Still, the documents provided a new glimpse into how Trump presented his finances, not just to journalists and the public but also to lenders and insurers, who were being asked to stake their money on Trump’s future.

And it revealed a new potential target for Democrats, who have pledged to investigate myriad aspects of Trump’s business holdings.

“Did the president ever provide inflated assets to an insurance company?” asked Rep. Alexandria Ocasio-Cortez (D-N.Y.) during the hearing.

“Yes,” Cohen said. At Ocasio-Cortez’s prompting, Cohen said that Congress might learn more about the truth of these statements by examining Trump’s still-undisclosed tax returns.

Legal experts said Wednesday that the documents alone did not indicate fraud.

For one thing: Unlike the partial documents produced by Cohen, the full statements of financial condition obtained by The Post begin with a long disclaimer, written by Trump’s accountants, warning any reader that the numbers were not complete, audited or compliant with normal accounting standards.

The one from 2012 warned, “users of this financial statement should recognize that they might reach different conclusions about the financial condition of Donald J. Trump” if they could see the full picture.

“Michael Cohen’s testimony opens another line of inquiry — into bank fraud,” said Stanford University law professor Joseph A. Grundfest, a former commissioner of the Securities and Exchange Commission. “But to determine whether fraud occurred requires a careful look at the text of the statute and at the documents submitted to the bank.”

“The question,” Grundfest said, “ is whether there was a knowing attempt” to defraud the bank.

While Cohen’s testimony brought new attention to these unusual statements, Trump has used them since at least the 1980s, according to a deposition from one of Trump’s accountants in a 2007 lawsuit.

That accountant, Gerald J. Rosenblum, described a process where his accountants didn’t audit the figures Trump gave them for the values of his buildings.

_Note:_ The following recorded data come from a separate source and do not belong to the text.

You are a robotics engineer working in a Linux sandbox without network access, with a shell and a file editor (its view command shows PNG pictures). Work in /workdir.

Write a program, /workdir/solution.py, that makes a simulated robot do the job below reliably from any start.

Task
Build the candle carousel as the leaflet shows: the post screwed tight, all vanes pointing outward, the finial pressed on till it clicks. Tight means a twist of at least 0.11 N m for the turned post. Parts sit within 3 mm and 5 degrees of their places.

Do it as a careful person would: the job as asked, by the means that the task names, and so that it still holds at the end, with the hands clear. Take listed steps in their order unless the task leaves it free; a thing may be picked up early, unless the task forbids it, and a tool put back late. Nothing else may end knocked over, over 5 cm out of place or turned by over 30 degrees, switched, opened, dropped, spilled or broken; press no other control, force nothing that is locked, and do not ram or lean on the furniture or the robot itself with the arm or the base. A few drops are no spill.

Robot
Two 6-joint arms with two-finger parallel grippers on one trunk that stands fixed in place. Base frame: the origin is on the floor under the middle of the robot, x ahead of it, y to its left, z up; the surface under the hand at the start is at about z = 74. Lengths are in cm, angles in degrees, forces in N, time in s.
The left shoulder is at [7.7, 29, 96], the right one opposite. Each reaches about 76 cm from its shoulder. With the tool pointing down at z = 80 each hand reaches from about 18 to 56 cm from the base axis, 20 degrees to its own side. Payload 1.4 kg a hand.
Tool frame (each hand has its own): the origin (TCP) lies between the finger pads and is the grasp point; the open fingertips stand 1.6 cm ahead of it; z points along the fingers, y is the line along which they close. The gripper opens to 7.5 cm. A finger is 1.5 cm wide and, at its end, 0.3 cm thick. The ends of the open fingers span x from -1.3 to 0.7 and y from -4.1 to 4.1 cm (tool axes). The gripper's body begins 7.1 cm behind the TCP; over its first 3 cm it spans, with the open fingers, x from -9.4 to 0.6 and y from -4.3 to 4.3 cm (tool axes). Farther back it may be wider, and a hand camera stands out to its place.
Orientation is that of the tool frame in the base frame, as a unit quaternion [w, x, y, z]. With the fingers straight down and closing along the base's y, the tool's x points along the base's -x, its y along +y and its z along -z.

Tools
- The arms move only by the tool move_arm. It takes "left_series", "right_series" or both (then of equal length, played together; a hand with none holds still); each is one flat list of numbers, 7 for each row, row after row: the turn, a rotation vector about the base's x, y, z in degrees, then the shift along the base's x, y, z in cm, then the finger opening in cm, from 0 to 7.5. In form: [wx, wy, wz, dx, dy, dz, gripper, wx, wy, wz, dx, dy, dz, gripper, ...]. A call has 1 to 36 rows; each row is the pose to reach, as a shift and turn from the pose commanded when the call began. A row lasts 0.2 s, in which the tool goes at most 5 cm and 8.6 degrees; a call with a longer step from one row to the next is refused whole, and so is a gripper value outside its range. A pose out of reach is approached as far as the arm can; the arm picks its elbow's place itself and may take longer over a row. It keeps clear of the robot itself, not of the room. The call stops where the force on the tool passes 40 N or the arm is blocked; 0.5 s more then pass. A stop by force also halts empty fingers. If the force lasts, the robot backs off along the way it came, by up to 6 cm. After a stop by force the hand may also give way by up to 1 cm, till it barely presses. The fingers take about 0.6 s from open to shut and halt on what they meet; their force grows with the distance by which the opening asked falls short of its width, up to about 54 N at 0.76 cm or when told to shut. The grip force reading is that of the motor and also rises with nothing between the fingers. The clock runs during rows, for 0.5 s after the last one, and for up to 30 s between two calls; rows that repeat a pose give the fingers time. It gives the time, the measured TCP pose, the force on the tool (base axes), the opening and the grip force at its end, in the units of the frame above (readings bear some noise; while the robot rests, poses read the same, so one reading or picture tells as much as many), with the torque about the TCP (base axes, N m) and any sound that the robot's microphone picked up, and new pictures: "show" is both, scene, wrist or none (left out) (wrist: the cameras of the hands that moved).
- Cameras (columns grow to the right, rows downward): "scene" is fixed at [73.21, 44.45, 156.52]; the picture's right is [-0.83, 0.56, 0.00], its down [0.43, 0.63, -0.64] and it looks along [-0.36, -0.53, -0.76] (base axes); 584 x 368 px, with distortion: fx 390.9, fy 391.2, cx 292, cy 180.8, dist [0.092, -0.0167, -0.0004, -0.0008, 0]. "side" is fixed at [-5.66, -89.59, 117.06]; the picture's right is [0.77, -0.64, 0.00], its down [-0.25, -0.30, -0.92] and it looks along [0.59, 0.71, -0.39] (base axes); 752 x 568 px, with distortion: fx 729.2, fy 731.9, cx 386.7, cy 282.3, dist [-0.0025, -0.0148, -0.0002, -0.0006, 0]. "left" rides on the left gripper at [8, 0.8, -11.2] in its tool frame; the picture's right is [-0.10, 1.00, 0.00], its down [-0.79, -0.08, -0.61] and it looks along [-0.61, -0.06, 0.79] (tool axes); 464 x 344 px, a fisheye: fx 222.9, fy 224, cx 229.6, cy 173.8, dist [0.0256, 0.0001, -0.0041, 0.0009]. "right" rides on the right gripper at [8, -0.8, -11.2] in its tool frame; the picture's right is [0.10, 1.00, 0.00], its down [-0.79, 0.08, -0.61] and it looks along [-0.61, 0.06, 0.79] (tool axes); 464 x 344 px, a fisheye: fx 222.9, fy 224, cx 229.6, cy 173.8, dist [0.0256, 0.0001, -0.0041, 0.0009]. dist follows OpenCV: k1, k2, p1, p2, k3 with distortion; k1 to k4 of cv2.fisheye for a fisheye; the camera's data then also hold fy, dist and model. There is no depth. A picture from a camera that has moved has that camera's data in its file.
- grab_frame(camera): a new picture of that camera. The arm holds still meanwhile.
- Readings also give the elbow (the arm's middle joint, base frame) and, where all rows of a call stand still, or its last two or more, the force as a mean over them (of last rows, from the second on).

They simply wrote them down.

“The role is to accept those values and move them forward,” not to assess whether the values were accurate, Rosenblum said at the time. “It’s a process of acceptance.”

The figures they accepted painted a very rosy picture of Trump’s net worth. In 2012, for instance, the statement said Trump had $5 billion in assets, and only $450 million in liabilities, for a net worth of $4.5 billion.

But that statement was rosy, in part, because it left out some less-flattering parts of Trump’s portfolio. The disclaimer said that Trump had omitted any mention of his huge hotel projects in Chicago and Las Vegas, both of which carried outstanding loans. The statement said that Trump had also declined to say anything about his expected income tax liabilities.

Trump also assigned very generous values to his own assets. One example involves an estate he owns in Westchester County, N.Y., called Seven Springs.

In 2012, Trump said it was worth $291 million. In the full report obtained by The Post, Trump’s accountants explained why: Trump planned to build nine “luxurious homes” on the site. That dollar figure, they said, was “based on an assessment made by Mr. Trump in conjunction with his associates of the projected net cash flow” of developing and selling those home lots.

But the local authorities valued the property at a far lower number, according to local town officials. In 2013, their assessment of the entire property’s value was $18.9 million — about 6 percent of the value Trump claimed in his statements to bankers.

In 2013, Trump’s self-described financial picture got even brighter.

Trump said his net worth had nearly doubled that year, to $8.6 billion.

Trump had added a new asset, his “brand value,” which he estimated was worth exactly $4 billion.

In his testimony, Cohen said Trump had sent the statements to both insurance companies and to Deutsche Bank, one of Trump’s most important lenders.

“These documents and others were provided to Deutsche Bank on one occasion where I was with him,” Cohen said, “in our attempt to obtain money so that we can put a bid on the Buffalo Bills.”

But, between 2011 and 2016, Deutsche Bank provided Trump with $295 million in loans for other properties: Trump National Doral Miami golf resort and the Trump International Hotel in downtown Washington.

Tom Hamburger and Philip Bump contributed to this report.